第10章 名前を呼んで
俺の一言に納得するも、それでもやはり女というものには誰しも甘くなるらしい。
「……チッ、俺は女だからって甘くはしねえからな」
吐き捨てるように言ってから、サバイバルナイフをしまう。
「首領、交代させるなら今の内っすよ、俺今かなりキてるんで、出来ればすぐにでも変えた方がいいとは思うんすけど」
「う、ううん…でも代わりというのもいないしねえ。
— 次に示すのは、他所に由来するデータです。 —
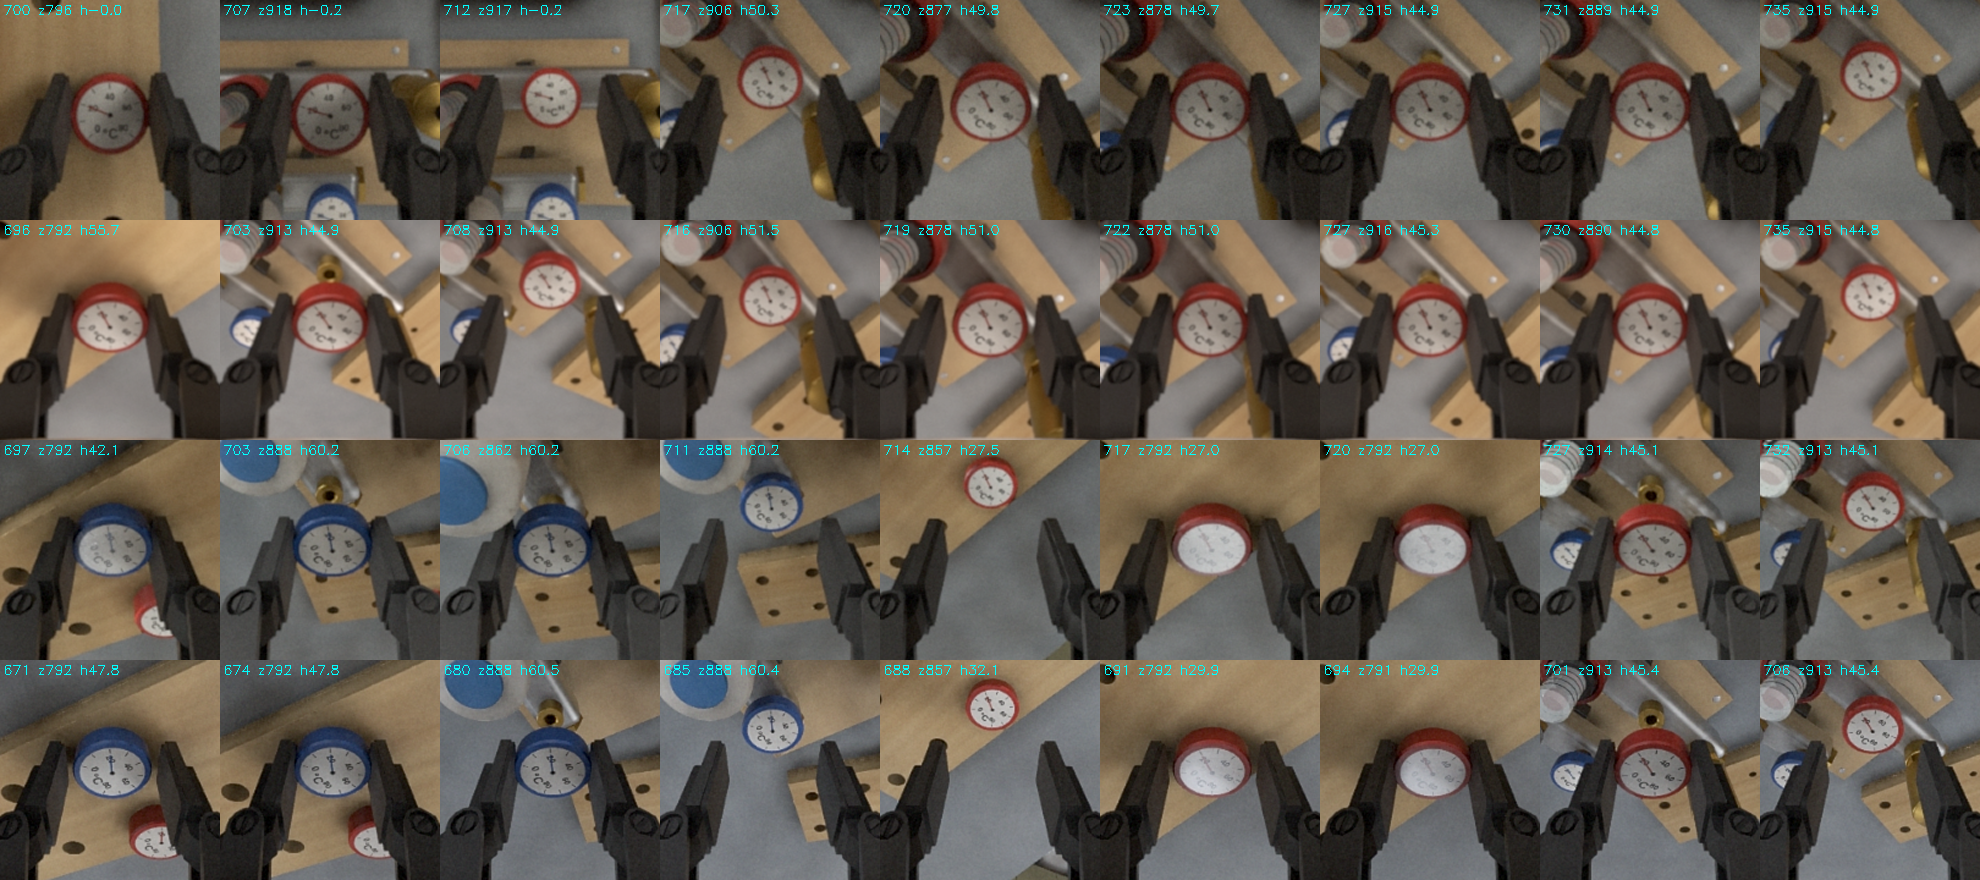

何より君に秘書をつけるのだって、蝶ちゃんの有事の際にすぐに君が動けるようになんだけど」
「!…そのために?それだったらそ___」
言いかけたところで携帯が震える。
失礼しますと言って首領に了承を得てから画面を確認すると、一件のメールが入っていた。
差出人が蝶だと分かって、目を見開いて食い入るようにそれを見る。
____ごめんなさい
頭冷やしに外出してきます
立原と一緒に出るんで心配しないでください
たった三行の短い淡々とした文。
メールを送ってくれただけでもありがてえ。
しかし立原付きとはいえ外は外だ、それに首領の見解も聞かせてやった方があいつも安心するだろうし、なんとか話をさせなければ。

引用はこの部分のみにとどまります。